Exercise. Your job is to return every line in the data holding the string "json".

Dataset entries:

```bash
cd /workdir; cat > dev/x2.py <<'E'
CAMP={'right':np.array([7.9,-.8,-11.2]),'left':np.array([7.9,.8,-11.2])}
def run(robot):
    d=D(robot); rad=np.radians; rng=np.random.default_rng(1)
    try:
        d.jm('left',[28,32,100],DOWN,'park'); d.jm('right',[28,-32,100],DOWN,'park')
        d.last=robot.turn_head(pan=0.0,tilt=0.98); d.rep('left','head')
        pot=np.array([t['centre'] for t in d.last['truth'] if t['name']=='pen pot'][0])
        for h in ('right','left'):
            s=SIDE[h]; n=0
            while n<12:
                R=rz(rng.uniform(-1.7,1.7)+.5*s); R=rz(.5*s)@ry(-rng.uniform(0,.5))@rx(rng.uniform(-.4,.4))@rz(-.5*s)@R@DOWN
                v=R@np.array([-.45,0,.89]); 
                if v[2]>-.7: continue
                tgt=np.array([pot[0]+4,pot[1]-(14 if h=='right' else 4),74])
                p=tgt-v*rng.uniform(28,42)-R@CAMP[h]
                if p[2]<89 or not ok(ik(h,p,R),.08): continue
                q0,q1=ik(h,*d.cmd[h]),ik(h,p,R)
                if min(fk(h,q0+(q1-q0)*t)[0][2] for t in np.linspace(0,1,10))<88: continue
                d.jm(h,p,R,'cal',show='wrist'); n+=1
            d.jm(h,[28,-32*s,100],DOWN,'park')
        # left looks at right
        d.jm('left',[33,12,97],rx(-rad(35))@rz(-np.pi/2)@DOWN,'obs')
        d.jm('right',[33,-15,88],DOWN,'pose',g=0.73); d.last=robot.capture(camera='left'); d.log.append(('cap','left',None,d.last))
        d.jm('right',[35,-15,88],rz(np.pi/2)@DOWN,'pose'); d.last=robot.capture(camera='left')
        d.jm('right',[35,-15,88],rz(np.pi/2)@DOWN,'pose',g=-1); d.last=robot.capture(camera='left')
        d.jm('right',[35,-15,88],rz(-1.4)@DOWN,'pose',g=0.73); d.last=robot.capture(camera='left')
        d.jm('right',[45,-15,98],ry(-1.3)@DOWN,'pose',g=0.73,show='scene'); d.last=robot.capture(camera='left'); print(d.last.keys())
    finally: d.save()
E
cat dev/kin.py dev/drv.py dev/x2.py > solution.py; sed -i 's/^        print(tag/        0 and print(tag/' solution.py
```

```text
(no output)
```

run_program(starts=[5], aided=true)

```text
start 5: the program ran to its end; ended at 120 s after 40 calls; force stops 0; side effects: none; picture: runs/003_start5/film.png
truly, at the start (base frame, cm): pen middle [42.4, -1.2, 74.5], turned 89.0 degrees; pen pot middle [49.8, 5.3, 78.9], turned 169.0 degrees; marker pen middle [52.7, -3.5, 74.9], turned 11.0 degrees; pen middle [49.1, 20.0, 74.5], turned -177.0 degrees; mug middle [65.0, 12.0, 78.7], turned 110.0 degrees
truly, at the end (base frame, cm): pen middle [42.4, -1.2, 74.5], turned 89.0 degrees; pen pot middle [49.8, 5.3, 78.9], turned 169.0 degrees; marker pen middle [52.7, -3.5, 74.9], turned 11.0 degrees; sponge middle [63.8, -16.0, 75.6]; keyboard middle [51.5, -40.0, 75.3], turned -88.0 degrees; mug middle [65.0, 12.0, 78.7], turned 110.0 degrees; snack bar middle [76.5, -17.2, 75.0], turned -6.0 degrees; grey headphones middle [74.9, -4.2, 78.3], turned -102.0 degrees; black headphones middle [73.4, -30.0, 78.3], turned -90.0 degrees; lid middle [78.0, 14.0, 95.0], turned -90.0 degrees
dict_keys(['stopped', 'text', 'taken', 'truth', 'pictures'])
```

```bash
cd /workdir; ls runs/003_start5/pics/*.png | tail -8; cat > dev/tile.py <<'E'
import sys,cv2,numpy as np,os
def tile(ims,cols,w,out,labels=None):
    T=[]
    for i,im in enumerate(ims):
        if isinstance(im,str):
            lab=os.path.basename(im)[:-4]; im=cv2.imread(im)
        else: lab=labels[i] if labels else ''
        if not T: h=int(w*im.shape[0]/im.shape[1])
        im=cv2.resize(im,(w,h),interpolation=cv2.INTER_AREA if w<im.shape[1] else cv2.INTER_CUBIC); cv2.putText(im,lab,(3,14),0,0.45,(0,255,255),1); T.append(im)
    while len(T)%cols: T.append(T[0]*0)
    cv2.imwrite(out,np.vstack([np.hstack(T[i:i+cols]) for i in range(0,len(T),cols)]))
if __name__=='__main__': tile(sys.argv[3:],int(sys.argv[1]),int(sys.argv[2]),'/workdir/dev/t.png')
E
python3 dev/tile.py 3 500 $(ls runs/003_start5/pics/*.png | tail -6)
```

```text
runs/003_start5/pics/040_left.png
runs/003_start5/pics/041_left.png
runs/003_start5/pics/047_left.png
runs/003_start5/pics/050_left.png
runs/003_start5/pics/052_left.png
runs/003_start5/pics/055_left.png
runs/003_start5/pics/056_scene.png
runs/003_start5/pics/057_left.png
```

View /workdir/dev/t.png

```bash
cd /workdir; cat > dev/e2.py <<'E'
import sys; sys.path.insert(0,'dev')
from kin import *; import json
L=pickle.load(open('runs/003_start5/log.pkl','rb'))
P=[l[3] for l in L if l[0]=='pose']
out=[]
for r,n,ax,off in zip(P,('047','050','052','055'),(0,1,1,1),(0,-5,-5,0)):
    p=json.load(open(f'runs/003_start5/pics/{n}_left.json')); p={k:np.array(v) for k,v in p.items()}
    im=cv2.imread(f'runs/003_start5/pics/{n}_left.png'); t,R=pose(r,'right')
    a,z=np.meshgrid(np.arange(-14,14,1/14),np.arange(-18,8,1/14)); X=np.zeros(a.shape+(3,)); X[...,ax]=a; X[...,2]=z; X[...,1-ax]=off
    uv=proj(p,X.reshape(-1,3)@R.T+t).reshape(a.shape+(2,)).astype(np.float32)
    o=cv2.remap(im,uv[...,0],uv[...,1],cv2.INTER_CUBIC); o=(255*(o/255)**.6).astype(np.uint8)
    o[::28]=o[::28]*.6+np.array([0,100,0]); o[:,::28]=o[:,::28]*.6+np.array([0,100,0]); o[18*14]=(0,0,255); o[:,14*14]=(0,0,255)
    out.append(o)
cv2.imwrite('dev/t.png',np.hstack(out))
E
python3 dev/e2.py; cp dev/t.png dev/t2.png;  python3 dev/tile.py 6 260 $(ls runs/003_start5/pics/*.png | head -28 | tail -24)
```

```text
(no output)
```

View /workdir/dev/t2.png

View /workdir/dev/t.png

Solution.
from kin import *; import json
    p=json.load(open(f'runs/003_start5/pics/{n}_left.json')); p={k:np.array(v) for k,v in p.items()}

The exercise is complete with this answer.